This trial is active, not recruiting.

Condition depressive disorder
Treatment depression care management
Sponsor University of Washington
Collaborator National Institute of Mental Health (NIMH)
Start date November 2009
End date May 2015
Trial size 205 participants
Trial identifier NCT01096316, 1R01MH085668, 37061-G


Major depressive disorder (MDD) is a common disabling illness that disproportionately affects women, with prevalence rates two times those of men. In addition to suffering, MDD has been shown to have a marked effect on social and vocational functioning, with increased disability, lost productivity, and excess mortality. Women with MDD have an increased prevalence of comorbid anxiety disorders and medical conditions.

Our model of care utilizes a social worker as a depression care manager (DCM) to support both patients and physicians in optimizing care in the OB-GYN clinical setting. This intervention will be compared to usual care for depression.

United States No locations recruiting
Other countries No locations recruiting

Study Design

Allocation randomized
Endpoint classification efficacy study
Intervention model parallel assignment
Masking open label
Primary purpose treatment
The intervention will integrate care between a depression care manager, consulting study team (psychiatry, psychology, OB-GYN researchers) and OB-GYN clinic providers. The 3-part intervention includes: enhanced education of patients and providers engagement of patients depression care management with patient choice of initial antidepressant medication or Problem-Solving Treatment-Primary Care and behavioral activation.
depression care management Study Intervention
The intervention is conducted by a social worker who has the role of a Depression Care Manager (DCM). First, a unique engagement session develops rapport with the DCM, providing education and identifying health concerns. DCM meets in-person and/or by phone every 1-2 weeks for 12 weeks, then monthly for the rest of the 12-month intervention. Patients choose either medication or Problem-Solving Treatment-Primary Care therapy. Depressive symptoms are assessed at each visit with the PHQ-9, as well as response to medications or to PST, with a total of 8 PST-PC sessions. Patients with inadequate response after 8 weeks to the first choice will switch or combine treatments. Providers are given extensive feedback about the patient's health care concerns.
(No Intervention)
Patients randomized to Usual Care Arm will be informed of their diagnosis and encouraged to inform her OB-GYN provider about her depression diagnosis. Patients will be encouraged to proceed with care using any primary care or specialty services normally available to them inside/outside their OB-GYN clinic. All treatment decision for Usual Care Arm patients are left to the OB-GN provider.

Primary Outcomes

Depression Treatment Outcome
time frame: 12 months
Functional Outcome
time frame: 12 months

Secondary Outcomes

Quality of Depression Care Indicators
time frame: 12 months
Potential Facilitators and Barriers to Sustainability
time frame: 18 months

Eligibility Criteria

Female participants at least 18 years old.

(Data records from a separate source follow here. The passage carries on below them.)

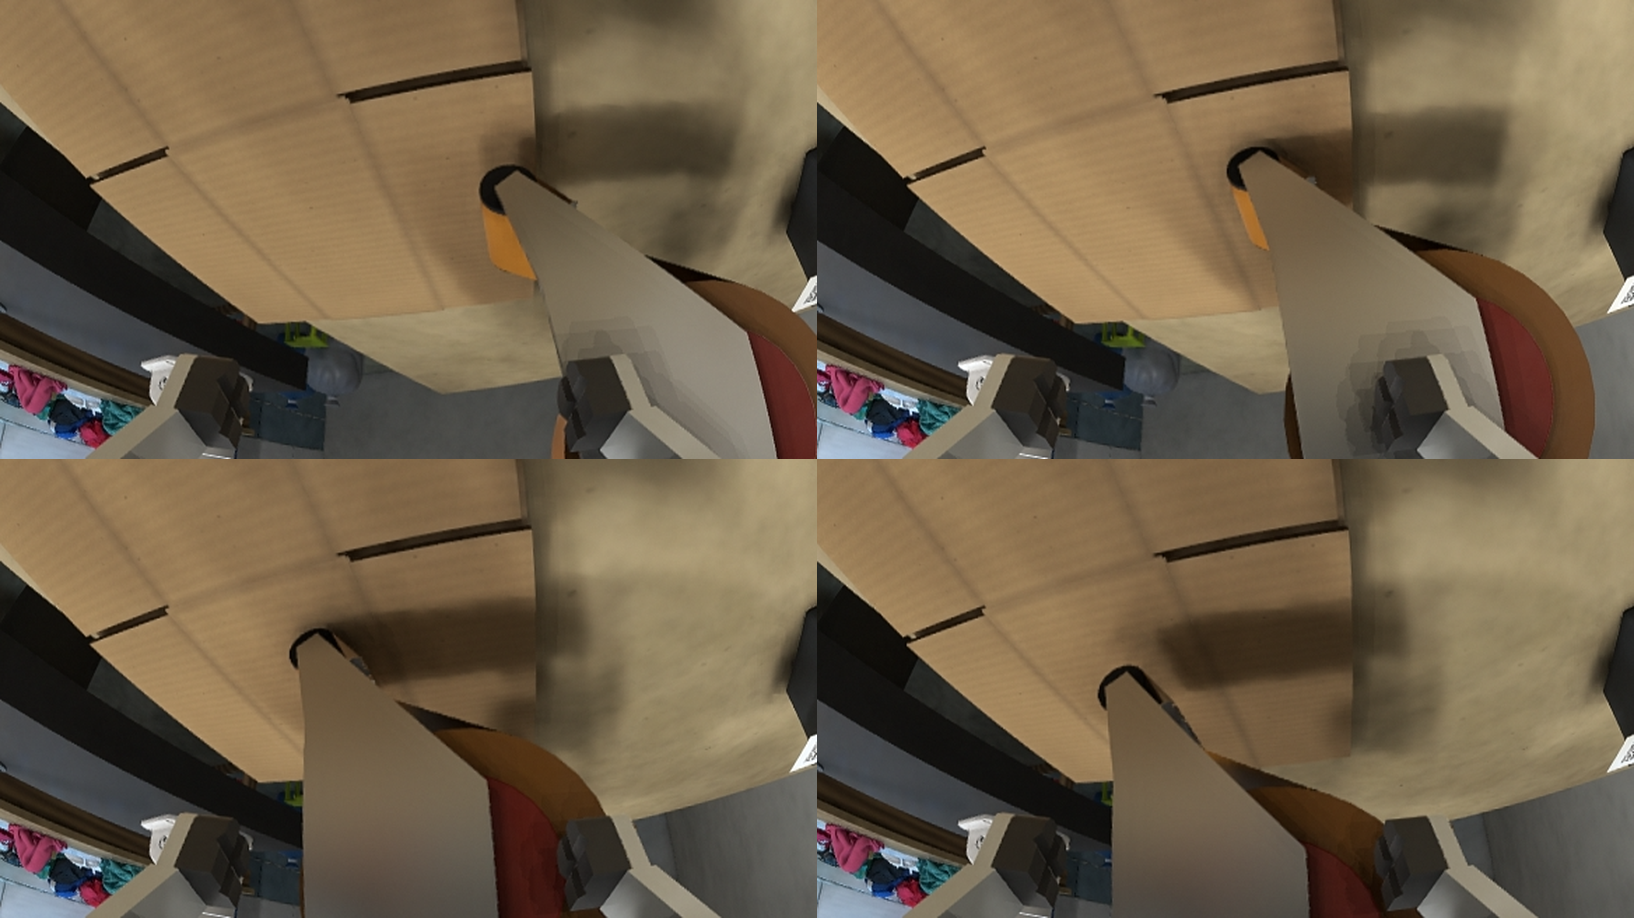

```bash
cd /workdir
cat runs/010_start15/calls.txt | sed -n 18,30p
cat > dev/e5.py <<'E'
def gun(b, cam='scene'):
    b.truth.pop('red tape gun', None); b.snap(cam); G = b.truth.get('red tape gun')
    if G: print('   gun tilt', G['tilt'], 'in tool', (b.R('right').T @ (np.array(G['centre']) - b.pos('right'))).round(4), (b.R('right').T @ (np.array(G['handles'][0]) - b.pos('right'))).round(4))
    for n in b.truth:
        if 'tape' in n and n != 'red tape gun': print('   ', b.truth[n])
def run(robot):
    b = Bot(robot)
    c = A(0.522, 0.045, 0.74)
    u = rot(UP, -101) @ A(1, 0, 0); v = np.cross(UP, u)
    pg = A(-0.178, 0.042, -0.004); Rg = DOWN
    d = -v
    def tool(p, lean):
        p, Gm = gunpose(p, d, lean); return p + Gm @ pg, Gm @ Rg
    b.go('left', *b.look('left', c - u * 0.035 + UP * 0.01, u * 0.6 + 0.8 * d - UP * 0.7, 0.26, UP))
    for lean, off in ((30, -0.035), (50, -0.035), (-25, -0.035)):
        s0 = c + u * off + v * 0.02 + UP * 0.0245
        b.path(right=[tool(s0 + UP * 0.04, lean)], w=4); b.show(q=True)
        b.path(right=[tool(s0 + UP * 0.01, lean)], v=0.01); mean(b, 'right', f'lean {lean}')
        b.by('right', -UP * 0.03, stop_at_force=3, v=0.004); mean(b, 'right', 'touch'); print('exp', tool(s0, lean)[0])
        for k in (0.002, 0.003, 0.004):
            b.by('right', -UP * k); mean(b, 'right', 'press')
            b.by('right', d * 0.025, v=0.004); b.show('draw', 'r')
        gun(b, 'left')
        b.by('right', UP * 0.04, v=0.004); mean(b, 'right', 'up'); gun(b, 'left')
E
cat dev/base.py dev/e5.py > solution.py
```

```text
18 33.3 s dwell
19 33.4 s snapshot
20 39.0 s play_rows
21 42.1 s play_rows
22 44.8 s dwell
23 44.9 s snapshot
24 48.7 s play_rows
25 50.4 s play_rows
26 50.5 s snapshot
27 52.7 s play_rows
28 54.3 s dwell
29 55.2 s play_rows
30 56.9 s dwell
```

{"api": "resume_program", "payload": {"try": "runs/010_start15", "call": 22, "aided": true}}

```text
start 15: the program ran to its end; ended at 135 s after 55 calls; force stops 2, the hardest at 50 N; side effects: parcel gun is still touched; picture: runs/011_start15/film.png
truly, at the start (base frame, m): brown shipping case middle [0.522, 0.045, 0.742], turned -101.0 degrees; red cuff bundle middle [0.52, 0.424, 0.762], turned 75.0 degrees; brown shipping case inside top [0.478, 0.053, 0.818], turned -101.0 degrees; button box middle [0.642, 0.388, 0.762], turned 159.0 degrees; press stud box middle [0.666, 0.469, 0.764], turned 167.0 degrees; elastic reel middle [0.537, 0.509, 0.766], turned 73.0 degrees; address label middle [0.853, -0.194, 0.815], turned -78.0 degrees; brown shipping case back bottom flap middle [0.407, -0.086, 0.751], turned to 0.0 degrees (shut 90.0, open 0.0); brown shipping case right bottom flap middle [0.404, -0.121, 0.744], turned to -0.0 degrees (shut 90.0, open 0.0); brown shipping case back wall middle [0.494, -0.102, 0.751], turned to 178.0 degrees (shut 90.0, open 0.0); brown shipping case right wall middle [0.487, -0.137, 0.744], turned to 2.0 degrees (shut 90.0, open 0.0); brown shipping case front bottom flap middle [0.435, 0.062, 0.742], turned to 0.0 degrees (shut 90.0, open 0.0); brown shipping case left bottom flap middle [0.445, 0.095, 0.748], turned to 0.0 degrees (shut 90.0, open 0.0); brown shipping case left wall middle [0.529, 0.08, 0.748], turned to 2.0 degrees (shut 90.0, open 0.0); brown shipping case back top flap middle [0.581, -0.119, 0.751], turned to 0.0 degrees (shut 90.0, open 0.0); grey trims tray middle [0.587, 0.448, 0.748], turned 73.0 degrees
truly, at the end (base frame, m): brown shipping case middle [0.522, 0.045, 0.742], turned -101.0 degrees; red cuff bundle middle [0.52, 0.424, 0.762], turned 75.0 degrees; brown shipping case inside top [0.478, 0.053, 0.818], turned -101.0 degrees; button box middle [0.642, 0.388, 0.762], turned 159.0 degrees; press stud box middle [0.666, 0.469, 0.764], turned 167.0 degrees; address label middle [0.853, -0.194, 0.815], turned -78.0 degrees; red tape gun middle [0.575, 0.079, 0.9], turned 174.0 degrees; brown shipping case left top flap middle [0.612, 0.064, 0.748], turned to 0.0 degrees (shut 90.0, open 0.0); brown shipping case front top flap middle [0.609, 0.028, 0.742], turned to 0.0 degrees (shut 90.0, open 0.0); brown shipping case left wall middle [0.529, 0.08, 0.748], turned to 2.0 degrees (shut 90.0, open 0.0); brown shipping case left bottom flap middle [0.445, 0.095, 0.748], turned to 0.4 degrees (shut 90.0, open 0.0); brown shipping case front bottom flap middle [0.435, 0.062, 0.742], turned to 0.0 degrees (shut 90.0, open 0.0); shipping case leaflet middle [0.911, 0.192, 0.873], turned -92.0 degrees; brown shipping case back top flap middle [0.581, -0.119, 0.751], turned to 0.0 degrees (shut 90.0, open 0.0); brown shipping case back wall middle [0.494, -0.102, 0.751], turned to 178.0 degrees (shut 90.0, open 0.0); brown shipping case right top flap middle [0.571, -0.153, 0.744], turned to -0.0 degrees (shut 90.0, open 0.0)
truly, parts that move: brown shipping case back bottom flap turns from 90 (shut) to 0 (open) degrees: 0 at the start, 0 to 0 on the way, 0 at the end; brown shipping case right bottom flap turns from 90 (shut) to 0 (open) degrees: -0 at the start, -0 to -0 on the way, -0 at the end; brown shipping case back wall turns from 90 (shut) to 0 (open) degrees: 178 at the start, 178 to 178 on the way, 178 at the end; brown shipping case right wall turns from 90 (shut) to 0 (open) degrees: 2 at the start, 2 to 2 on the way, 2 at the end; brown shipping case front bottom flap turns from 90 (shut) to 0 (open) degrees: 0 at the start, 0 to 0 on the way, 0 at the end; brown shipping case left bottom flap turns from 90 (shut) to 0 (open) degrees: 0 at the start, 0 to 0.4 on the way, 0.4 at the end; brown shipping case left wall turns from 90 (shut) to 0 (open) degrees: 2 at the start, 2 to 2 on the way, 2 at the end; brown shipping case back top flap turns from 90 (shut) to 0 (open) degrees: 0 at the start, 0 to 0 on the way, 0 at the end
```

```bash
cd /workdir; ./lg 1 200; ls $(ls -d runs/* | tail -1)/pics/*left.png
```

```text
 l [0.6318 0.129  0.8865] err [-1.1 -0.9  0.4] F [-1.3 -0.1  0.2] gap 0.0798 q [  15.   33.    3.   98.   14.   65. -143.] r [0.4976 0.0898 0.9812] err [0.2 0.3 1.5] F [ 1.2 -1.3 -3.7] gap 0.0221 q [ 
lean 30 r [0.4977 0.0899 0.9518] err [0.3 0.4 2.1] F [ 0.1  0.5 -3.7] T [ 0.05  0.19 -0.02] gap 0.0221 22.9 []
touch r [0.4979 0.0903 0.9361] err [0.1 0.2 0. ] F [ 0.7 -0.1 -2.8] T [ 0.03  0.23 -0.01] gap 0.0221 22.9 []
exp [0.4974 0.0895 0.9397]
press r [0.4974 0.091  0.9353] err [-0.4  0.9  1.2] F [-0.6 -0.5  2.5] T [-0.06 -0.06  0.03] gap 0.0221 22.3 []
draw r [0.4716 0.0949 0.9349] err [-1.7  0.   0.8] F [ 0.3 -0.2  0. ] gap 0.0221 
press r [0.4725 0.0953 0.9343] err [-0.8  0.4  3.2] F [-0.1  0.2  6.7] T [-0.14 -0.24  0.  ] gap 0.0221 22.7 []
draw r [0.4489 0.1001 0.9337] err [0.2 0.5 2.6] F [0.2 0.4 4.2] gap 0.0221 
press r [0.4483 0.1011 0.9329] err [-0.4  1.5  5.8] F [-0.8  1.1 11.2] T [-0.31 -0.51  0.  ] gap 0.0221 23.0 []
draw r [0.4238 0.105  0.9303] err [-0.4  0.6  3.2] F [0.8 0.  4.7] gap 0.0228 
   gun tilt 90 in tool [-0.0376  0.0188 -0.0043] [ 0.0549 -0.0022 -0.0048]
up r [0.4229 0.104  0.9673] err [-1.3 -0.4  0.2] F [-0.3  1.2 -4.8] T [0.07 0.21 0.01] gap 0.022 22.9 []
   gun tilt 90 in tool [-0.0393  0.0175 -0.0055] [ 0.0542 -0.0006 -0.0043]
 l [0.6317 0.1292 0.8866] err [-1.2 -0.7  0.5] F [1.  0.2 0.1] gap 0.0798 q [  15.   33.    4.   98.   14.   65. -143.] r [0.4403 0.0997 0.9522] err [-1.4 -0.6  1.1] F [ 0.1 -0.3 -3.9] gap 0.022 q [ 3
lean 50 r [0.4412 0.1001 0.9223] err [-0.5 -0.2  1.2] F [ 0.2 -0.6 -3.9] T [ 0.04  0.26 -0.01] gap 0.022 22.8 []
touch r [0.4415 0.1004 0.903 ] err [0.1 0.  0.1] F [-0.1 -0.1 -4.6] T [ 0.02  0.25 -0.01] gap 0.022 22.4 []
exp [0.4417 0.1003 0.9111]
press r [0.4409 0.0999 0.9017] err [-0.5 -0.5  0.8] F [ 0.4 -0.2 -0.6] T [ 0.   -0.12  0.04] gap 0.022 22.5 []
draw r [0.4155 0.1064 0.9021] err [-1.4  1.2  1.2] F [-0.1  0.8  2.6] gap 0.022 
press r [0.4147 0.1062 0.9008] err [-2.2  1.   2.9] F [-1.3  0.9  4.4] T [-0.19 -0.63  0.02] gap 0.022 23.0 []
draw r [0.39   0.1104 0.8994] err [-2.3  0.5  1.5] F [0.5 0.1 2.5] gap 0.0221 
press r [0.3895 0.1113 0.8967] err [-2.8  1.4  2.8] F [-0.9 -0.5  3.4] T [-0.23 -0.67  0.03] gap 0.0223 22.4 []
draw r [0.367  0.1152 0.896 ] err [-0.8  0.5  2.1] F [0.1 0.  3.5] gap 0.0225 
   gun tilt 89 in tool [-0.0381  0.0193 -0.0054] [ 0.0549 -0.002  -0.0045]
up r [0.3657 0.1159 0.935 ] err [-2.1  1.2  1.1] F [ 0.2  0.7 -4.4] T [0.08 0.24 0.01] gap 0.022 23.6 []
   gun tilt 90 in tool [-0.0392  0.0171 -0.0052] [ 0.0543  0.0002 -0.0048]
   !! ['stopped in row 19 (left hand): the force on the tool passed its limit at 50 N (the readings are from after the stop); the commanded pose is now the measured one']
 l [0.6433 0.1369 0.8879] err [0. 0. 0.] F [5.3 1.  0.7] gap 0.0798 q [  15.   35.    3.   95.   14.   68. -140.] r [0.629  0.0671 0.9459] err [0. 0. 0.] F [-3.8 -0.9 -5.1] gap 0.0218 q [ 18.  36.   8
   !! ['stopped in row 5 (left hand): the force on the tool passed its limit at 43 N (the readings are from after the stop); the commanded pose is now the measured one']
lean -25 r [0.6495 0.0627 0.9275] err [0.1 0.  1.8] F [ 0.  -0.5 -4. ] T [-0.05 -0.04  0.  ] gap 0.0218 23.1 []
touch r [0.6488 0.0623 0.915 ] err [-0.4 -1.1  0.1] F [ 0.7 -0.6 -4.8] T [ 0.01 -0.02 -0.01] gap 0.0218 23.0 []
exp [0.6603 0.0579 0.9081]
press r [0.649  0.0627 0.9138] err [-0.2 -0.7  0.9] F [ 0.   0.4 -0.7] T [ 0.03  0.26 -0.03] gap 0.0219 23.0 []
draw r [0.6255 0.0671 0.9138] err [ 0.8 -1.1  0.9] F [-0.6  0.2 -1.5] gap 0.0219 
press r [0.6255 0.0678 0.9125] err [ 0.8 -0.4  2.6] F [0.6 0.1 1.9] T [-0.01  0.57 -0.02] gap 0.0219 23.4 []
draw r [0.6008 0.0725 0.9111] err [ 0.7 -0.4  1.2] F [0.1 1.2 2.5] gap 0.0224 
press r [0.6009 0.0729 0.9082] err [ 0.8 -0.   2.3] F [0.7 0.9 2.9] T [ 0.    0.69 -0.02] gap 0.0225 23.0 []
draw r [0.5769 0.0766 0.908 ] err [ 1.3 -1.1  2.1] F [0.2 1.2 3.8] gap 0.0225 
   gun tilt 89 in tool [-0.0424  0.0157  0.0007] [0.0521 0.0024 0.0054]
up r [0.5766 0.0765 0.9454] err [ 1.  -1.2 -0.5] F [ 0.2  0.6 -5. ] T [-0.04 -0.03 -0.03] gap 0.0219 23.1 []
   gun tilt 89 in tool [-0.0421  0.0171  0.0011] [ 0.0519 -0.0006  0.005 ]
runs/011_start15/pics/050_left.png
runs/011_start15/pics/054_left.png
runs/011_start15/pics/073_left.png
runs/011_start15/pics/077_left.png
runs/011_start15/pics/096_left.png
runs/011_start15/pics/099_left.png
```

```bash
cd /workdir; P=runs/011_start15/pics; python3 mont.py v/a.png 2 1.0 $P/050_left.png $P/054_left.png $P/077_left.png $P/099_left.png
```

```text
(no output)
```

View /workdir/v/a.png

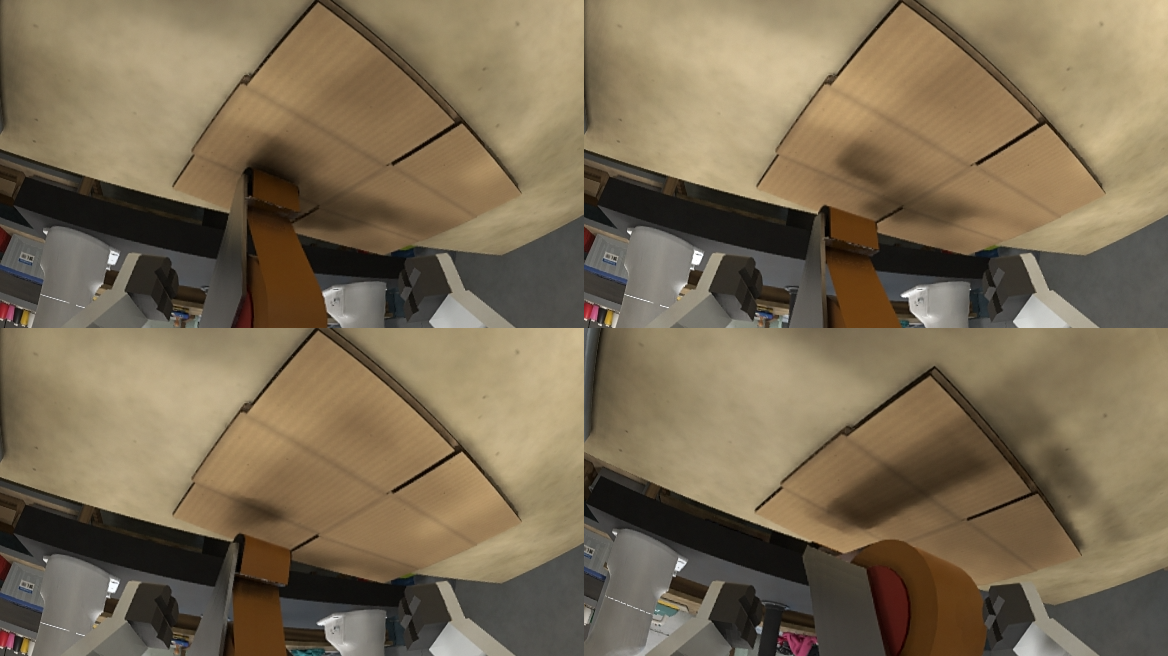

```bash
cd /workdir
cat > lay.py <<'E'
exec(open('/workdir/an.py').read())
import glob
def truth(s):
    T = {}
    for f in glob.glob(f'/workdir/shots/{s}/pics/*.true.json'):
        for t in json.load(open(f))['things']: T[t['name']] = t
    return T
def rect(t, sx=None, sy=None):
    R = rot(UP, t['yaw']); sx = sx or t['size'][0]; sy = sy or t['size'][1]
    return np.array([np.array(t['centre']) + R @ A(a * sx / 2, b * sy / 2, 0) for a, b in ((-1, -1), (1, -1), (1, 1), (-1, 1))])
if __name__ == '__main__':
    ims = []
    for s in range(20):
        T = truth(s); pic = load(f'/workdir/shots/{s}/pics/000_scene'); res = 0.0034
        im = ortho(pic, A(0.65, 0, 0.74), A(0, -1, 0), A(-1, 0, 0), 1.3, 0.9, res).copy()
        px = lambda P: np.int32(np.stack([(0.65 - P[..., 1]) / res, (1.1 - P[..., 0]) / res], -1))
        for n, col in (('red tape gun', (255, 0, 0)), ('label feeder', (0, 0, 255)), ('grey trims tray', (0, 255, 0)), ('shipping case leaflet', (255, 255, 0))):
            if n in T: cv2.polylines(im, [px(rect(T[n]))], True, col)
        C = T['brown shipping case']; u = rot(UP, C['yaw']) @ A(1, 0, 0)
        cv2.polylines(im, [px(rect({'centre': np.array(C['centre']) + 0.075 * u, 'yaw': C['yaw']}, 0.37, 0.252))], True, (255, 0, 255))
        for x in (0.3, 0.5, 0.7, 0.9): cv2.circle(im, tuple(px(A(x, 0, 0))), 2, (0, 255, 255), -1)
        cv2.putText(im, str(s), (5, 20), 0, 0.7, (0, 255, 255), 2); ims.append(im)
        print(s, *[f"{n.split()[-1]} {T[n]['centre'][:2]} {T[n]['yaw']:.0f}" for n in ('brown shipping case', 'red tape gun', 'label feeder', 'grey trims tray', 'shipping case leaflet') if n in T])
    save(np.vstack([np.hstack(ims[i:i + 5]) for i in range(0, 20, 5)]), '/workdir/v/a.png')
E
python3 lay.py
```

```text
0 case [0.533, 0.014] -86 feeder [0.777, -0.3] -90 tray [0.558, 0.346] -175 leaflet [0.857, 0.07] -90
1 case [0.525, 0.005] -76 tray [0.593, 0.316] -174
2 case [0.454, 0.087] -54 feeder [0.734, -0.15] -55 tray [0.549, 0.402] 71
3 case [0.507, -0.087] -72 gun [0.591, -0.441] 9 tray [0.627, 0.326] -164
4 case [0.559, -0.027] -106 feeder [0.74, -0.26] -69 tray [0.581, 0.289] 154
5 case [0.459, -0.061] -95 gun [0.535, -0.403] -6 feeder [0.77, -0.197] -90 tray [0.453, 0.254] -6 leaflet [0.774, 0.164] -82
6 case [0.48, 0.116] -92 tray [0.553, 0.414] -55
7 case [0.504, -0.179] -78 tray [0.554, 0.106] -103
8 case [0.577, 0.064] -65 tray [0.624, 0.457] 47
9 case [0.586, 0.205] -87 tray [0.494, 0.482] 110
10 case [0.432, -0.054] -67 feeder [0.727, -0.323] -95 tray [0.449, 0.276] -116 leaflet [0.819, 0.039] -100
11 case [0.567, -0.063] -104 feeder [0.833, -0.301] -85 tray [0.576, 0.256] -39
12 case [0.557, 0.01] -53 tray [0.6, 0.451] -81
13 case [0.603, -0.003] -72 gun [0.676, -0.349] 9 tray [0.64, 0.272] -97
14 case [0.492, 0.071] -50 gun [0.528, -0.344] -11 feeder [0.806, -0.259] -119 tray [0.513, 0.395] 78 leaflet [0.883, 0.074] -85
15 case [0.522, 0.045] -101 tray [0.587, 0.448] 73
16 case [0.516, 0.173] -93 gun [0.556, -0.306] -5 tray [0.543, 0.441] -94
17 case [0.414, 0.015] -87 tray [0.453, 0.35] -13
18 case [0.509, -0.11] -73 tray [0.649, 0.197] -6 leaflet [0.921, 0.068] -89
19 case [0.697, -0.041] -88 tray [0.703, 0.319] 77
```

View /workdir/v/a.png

Inclusion Criteria: - PHQ-9 score ≥10 for Major Depressive Disorder (with 1 cardinal symptom) and/or ≥10 for Dysthymia (with 1 cardinal symptom) - MINI confirmation of PHQ-9 diagnoses - Access to a telephone - English-speaking Exclusion Criteria: - High suicide risk (PHQ-9 response) - ≥2 prior suicide attempts - Lifetime history of schizophrenia or bipolar disorder (MINI response) - Substance abuse/dependence within the previous 3 months (CAGE-AID) - Current severe intimate partner violence - Currently seeing a psychiatrist

Additional Information

Official title Reducing Disparities and Improving Care for Depression in OB-GYN Clinics: Depression Attention for Women Now (The DAWN Study)
Principal investigator Wayne Katon, MD
Description A large number of women receive their routine care in OB-GYN clinics, including a disproportionate percentage of low-income and minority women. For many of these women, OG-GYNs are the only provider they see on a regular basis. OB-GYNs take care of women across their lifespan, addressing gynecologic, health care maintenance, pregnancy and primary care concerns in their everyday practices. There are multiple aspects of OG-GYN care that are uniquely suited for detection and treatment of depression, but there are also significant barriers to such care that must be addressed. In this randomized controlled trial, we are testing this depression care management program for women attending two OB-GYN clinics in the University of Washington health care system. Our research aims to test the hypothesis that a depression care management intervention, integrated into the OB-GYN clinic setting, will improve treatment outcomes for depression, functional outcomes, and satisfaction with depression care. The results of our research will greatly impact clinical care by satisfying an unmet need for effective depression services for women seen in OB-GYN clinical settings. The study compares a depression care management intervention, delivered by a depression care manager, to usual care for depression in the clinics. The primary aims of the study are to evaluate, compared to usual care, a depression intervention consisting of enhanced education, engagement, and depression care management (with a choice of antidepressant medication monitoring and/or provision of brief psychotherapy).
Trial information was received from ClinicalTrials.gov and was last updated in August 2014.
Information provided to ClinicalTrials.gov by University of Washington.